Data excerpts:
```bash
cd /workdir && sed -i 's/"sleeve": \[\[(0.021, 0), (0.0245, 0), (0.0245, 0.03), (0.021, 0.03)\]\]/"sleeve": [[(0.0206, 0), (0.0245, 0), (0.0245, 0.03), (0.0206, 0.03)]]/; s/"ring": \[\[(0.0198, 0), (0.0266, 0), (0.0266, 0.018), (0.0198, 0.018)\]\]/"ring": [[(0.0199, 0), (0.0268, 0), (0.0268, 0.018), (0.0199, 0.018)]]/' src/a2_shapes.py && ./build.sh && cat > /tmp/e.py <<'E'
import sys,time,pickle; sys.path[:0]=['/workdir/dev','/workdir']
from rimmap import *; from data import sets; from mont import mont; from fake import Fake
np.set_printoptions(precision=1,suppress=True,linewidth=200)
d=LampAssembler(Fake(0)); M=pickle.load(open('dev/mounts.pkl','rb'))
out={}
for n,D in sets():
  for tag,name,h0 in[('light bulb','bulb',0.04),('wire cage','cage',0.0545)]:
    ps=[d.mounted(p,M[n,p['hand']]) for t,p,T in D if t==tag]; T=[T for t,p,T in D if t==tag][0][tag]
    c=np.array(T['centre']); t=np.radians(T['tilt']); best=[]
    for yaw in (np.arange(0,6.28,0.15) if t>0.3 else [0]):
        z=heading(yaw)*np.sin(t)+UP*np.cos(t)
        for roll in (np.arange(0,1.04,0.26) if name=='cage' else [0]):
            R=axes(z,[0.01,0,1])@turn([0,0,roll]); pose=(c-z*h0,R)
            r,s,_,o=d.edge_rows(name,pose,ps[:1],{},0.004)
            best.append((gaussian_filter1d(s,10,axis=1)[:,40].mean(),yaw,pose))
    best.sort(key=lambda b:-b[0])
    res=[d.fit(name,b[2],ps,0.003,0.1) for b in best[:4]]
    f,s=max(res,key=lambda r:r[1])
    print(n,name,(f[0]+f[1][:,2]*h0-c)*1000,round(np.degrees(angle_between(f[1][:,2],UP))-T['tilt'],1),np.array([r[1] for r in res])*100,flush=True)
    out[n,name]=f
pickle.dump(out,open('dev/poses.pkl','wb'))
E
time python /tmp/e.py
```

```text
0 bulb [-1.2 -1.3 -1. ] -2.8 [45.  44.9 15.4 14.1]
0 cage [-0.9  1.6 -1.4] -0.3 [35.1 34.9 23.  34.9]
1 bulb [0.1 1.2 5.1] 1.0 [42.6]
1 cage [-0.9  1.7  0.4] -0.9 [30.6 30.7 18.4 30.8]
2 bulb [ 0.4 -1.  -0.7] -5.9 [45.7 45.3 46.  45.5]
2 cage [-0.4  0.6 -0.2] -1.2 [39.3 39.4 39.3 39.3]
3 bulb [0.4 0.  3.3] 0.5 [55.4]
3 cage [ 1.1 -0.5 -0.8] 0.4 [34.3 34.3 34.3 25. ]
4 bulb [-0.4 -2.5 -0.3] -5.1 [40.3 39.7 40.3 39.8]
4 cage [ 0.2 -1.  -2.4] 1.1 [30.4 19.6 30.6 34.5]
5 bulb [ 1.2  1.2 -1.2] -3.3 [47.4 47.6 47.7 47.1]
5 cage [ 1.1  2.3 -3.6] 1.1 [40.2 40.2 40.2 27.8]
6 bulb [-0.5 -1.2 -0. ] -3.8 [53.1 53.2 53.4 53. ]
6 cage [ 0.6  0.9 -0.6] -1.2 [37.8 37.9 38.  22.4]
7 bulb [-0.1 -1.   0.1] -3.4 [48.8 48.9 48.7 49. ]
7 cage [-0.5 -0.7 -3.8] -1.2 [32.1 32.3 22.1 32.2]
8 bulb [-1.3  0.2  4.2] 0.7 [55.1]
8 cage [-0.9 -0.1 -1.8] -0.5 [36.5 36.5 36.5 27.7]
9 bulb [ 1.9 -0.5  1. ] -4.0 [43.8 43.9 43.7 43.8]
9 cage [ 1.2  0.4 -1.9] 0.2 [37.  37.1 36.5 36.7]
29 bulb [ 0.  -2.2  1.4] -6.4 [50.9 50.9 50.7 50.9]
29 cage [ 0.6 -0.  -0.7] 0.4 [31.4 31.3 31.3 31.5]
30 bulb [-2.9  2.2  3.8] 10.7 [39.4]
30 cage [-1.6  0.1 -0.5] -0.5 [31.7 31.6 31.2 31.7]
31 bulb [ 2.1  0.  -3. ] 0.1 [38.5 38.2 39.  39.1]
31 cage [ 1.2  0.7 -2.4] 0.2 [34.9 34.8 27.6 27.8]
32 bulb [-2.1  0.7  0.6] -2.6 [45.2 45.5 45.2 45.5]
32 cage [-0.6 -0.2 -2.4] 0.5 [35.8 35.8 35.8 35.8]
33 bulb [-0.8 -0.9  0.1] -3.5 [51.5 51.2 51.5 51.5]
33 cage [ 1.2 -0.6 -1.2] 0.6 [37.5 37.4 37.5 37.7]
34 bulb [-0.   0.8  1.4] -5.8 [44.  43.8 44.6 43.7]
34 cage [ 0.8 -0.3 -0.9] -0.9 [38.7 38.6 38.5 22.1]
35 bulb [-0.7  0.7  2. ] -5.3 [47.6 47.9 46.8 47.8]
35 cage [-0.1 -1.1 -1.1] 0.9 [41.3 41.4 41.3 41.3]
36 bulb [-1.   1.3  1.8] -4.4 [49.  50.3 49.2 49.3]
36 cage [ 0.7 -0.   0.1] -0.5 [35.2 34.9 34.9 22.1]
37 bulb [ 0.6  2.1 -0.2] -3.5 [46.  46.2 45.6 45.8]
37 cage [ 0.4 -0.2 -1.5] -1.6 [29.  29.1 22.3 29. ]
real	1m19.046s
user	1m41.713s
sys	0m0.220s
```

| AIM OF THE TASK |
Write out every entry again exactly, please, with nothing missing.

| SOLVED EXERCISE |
```bash
cd /workdir && sed -i 's/"sleeve": \[\[(0.021, 0), (0.0245, 0), (0.0245, 0.03), (0.021, 0.03)\]\]/"sleeve": [[(0.0206, 0), (0.0245, 0), (0.0245, 0.03), (0.0206, 0.03)]]/; s/"ring": \[\[(0.0198, 0), (0.0266, 0), (0.0266, 0.018), (0.0198, 0.018)\]\]/"ring": [[(0.0199, 0), (0.0268, 0), (0.0268, 0.018), (0.0199, 0.018)]]/' src/a2_shapes.py && ./build.sh && cat > /tmp/e.py <<'E'
import sys,time,pickle; sys.path[:0]=['/workdir/dev','/workdir']
from rimmap import *; from data import sets; from mont import mont; from fake import Fake
np.set_printoptions(precision=1,suppress=True,linewidth=200)
d=LampAssembler(Fake(0)); M=pickle.load(open('dev/mounts.pkl','rb'))
out={}
for n,D in sets():
  for tag,name,h0 in[('light bulb','bulb',0.04),('wire cage','cage',0.0545)]:
    ps=[d.mounted(p,M[n,p['hand']]) for t,p,T in D if t==tag]; T=[T for t,p,T in D if t==tag][0][tag]
    c=np.array(T['centre']); t=np.radians(T['tilt']); best=[]
    for yaw in (np.arange(0,6.28,0.15) if t>0.3 else [0]):
        z=heading(yaw)*np.sin(t)+UP*np.cos(t)
        for roll in (np.arange(0,1.04,0.26) if name=='cage' else [0]):
            R=axes(z,[0.01,0,1])@turn([0,0,roll]); pose=(c-z*h0,R)
            r,s,_,o=d.edge_rows(name,pose,ps[:1],{},0.004)
            best.append((gaussian_filter1d(s,10,axis=1)[:,40].mean(),yaw,pose))
    best.sort(key=lambda b:-b[0])
    res=[d.fit(name,b[2],ps,0.003,0.1) for b in best[:4]]
    f,s=max(res,key=lambda r:r[1])
    print(n,name,(f[0]+f[1][:,2]*h0-c)*1000,round(np.degrees(angle_between(f[1][:,2],UP))-T['tilt'],1),np.array([r[1] for r in res])*100,flush=True)
    out[n,name]=f
pickle.dump(out,open('dev/poses.pkl','wb'))
E
time python /tmp/e.py
```

```text
0 bulb [-1.2 -1.3 -1. ] -2.8 [45.  44.9 15.4 14.1]
0 cage [-0.9  1.6 -1.4] -0.3 [35.1 34.9 23.  34.9]
1 bulb [0.1 1.2 5.1] 1.0 [42.6]
1 cage [-0.9  1.7  0.4] -0.9 [30.6 30.7 18.4 30.8]
2 bulb [ 0.4 -1.  -0.7] -5.9 [45.7 45.3 46.  45.5]
2 cage [-0.4  0.6 -0.2] -1.2 [39.3 39.4 39.3 39.3]
3 bulb [0.4 0.  3.3] 0.5 [55.4]
3 cage [ 1.1 -0.5 -0.8] 0.4 [34.3 34.3 34.3 25. ]
4 bulb [-0.4 -2.5 -0.3] -5.1 [40.3 39.7 40.3 39.8]
4 cage [ 0.2 -1.  -2.4] 1.1 [30.4 19.6 30.6 34.5]
5 bulb [ 1.2  1.2 -1.2] -3.3 [47.4 47.6 47.7 47.1]
5 cage [ 1.1  2.3 -3.6] 1.1 [40.2 40.2 40.2 27.8]
6 bulb [-0.5 -1.2 -0. ] -3.8 [53.1 53.2 53.4 53. ]
6 cage [ 0.6  0.9 -0.6] -1.2 [37.8 37.9 38.  22.4]
7 bulb [-0.1 -1.   0.1] -3.4 [48.8 48.9 48.7 49. ]
7 cage [-0.5 -0.7 -3.8] -1.2 [32.1 32.3 22.1 32.2]
8 bulb [-1.3  0.2  4.2] 0.7 [55.1]
8 cage [-0.9 -0.1 -1.8] -0.5 [36.5 36.5 36.5 27.7]
9 bulb [ 1.9 -0.5  1. ] -4.0 [43.8 43.9 43.7 43.8]
9 cage [ 1.2  0.4 -1.9] 0.2 [37.  37.1 36.5 36.7]
29 bulb [ 0.  -2.2  1.4] -6.4 [50.9 50.9 50.7 50.9]
29 cage [ 0.6 -0.  -0.7] 0.4 [31.4 31.3 31.3 31.5]
30 bulb [-2.9  2.2  3.8] 10.7 [39.4]
30 cage [-1.6  0.1 -0.5] -0.5 [31.7 31.6 31.2 31.7]
31 bulb [ 2.1  0.  -3. ] 0.1 [38.5 38.2 39.  39.1]
31 cage [ 1.2  0.7 -2.4] 0.2 [34.9 34.8 27.6 27.8]
32 bulb [-2.1  0.7  0.6] -2.6 [45.2 45.5 45.2 45.5]
32 cage [-0.6 -0.2 -2.4] 0.5 [35.8 35.8 35.8 35.8]
33 bulb [-0.8 -0.9  0.1] -3.5 [51.5 51.2 51.5 51.5]
33 cage [ 1.2 -0.6 -1.2] 0.6 [37.5 37.4 37.5 37.7]
34 bulb [-0.   0.8  1.4] -5.8 [44.  43.8 44.6 43.7]
34 cage [ 0.8 -0.3 -0.9] -0.9 [38.7 38.6 38.5 22.1]
35 bulb [-0.7  0.7  2. ] -5.3 [47.6 47.9 46.8 47.8]
35 cage [-0.1 -1.1 -1.1] 0.9 [41.3 41.4 41.3 41.3]
36 bulb [-1.   1.3  1.8] -4.4 [49.  50.3 49.2 49.3]
36 cage [ 0.7 -0.   0.1] -0.5 [35.2 34.9 34.9 22.1]
37 bulb [ 0.6  2.1 -0.2] -3.5 [46.  46.2 45.6 45.8]
37 cage [ 0.4 -0.2 -1.5] -1.6 [29.  29.1 22.3 29. ]
real	1m19.046s
user	1m41.713s
sys	0m0.220s
```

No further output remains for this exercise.